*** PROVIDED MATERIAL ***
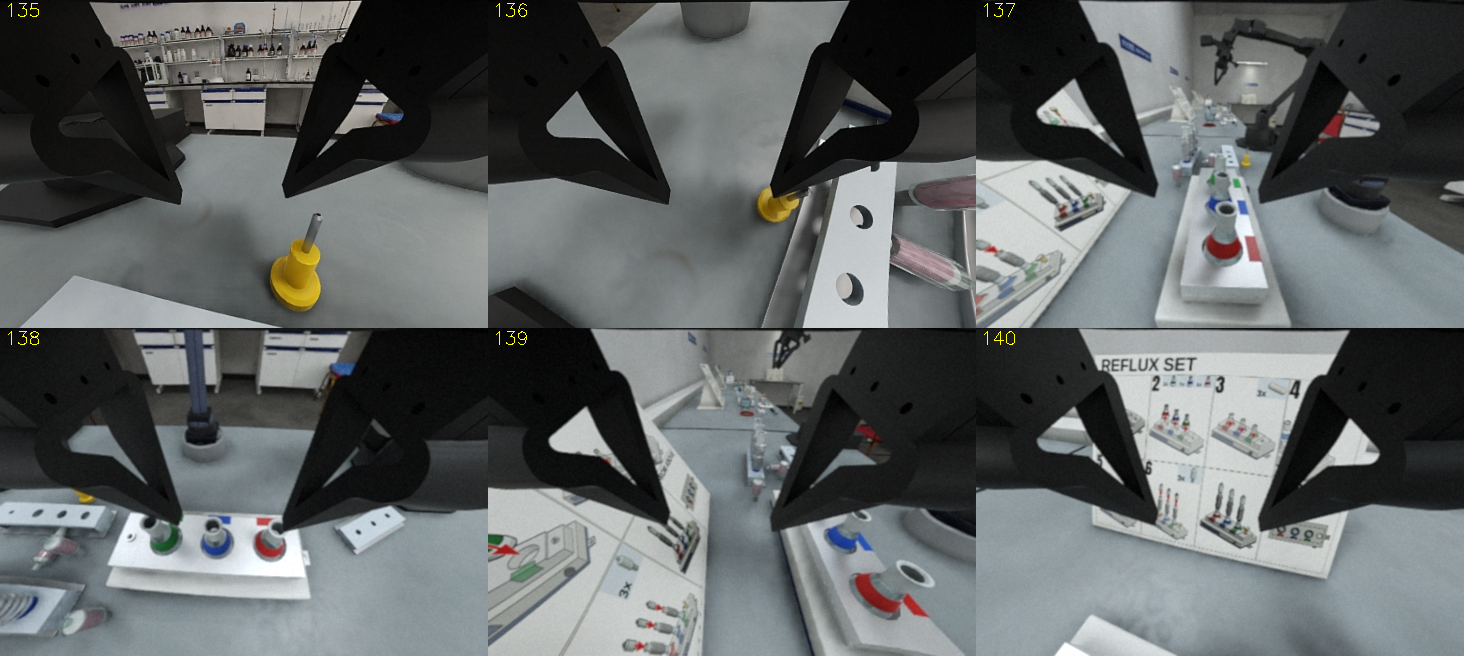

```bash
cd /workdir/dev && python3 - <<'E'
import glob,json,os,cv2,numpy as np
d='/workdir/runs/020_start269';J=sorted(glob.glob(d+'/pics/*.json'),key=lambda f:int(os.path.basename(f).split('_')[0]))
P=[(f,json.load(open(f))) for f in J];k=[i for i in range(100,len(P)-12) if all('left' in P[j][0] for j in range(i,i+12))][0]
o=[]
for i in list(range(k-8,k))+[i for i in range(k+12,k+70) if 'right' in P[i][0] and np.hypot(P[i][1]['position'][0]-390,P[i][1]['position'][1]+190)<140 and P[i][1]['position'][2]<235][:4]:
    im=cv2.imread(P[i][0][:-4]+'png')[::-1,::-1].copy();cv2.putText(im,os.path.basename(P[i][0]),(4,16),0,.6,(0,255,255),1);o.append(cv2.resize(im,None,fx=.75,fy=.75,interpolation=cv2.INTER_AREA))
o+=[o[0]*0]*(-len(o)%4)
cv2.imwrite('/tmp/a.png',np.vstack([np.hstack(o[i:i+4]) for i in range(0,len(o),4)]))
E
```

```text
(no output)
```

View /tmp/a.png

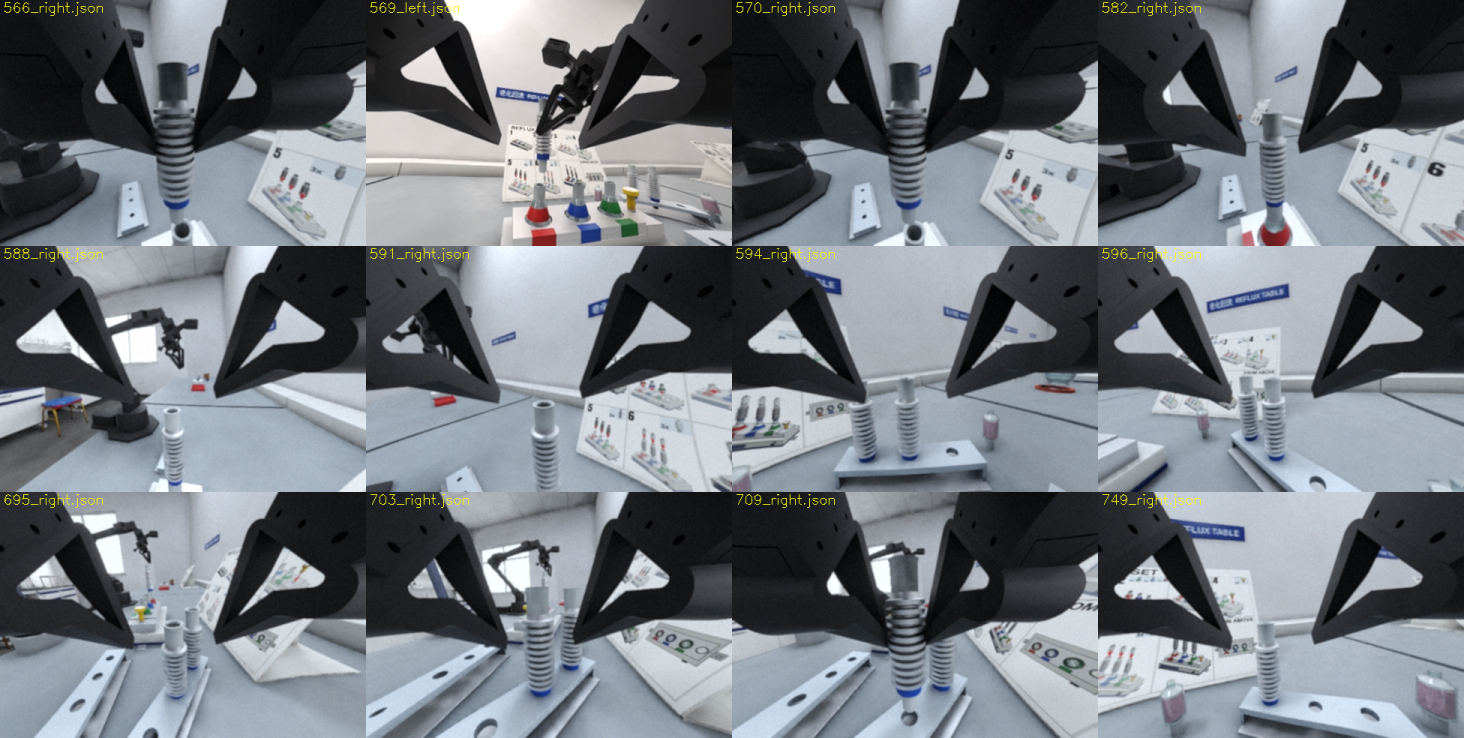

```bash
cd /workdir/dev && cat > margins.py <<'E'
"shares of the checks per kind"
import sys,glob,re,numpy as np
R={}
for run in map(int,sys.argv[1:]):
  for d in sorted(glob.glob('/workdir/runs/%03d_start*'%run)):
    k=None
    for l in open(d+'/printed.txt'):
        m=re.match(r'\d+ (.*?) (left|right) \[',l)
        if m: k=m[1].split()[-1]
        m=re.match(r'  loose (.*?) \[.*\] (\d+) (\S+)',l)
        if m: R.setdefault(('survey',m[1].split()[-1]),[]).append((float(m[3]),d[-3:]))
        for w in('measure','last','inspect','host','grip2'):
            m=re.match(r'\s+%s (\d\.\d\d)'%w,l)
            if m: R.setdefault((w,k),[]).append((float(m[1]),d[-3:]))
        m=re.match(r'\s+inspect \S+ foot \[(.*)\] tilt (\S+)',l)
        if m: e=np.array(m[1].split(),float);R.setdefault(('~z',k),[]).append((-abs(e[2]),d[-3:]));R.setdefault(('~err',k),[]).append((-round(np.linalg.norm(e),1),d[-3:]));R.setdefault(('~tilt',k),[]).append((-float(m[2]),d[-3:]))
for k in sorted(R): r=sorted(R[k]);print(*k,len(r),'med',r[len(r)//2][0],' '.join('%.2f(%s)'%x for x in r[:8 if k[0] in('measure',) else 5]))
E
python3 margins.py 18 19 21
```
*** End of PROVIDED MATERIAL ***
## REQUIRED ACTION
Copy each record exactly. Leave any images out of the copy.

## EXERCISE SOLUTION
```bash
cd /workdir/dev && python3 - <<'E'
import glob,json,os,cv2,numpy as np
d='/workdir/runs/020_start269';J=sorted(glob.glob(d+'/pics/*.json'),key=lambda f:int(os.path.basename(f).split('_')[0]))
P=[(f,json.load(open(f))) for f in J];k=[i for i in range(100,len(P)-12) if all('left' in P[j][0] for j in range(i,i+12))][0]
o=[]
for i in list(range(k-8,k))+[i for i in range(k+12,k+70) if 'right' in P[i][0] and np.hypot(P[i][1]['position'][0]-390,P[i][1]['position'][1]+190)<140 and P[i][1]['position'][2]<235][:4]:
    im=cv2.imread(P[i][0][:-4]+'png')[::-1,::-1].copy();cv2.putText(im,os.path.basename(P[i][0]),(4,16),0,.6,(0,255,255),1);o.append(cv2.resize(im,None,fx=.75,fy=.75,interpolation=cv2.INTER_AREA))
o+=[o[0]*0]*(-len(o)%4)
cv2.imwrite('/tmp/a.png',np.vstack([np.hstack(o[i:i+4]) for i in range(0,len(o),4)]))
E
```

```text
(no output)
```

View /tmp/a.png


```bash
cd /workdir/dev && cat > margins.py <<'E'
"shares of the checks per kind"
import sys,glob,re,numpy as np
R={}
for run in map(int,sys.argv[1:]):
  for d in sorted(glob.glob('/workdir/runs/%03d_start*'%run)):
    k=None
    for l in open(d+'/printed.txt'):
        m=re.match(r'\d+ (.*?) (left|right) \[',l)
        if m: k=m[1].split()[-1]
        m=re.match(r'  loose (.*?) \[.*\] (\d+) (\S+)',l)
        if m: R.setdefault(('survey',m[1].split()[-1]),[]).append((float(m[3]),d[-3:]))
        for w in('measure','last','inspect','host','grip2'):
            m=re.match(r'\s+%s (\d\.\d\d)'%w,l)
            if m: R.setdefault((w,k),[]).append((float(m[1]),d[-3:]))
        m=re.match(r'\s+inspect \S+ foot \[(.*)\] tilt (\S+)',l)
        if m: e=np.array(m[1].split(),float);R.setdefault(('~z',k),[]).append((-abs(e[2]),d[-3:]));R.setdefault(('~err',k),[]).append((-round(np.linalg.norm(e),1),d[-3:]));R.setdefault(('~tilt',k),[]).append((-float(m[2]),d[-3:]))
for k in sorted(R): r=sorted(R[k]);print(*k,len(r),'med',r[len(r)//2][0],' '.join('%.2f(%s)'%x for x in r[:8 if k[0] in('measure',) else 5]))
E
python3 margins.py 18 19 21
```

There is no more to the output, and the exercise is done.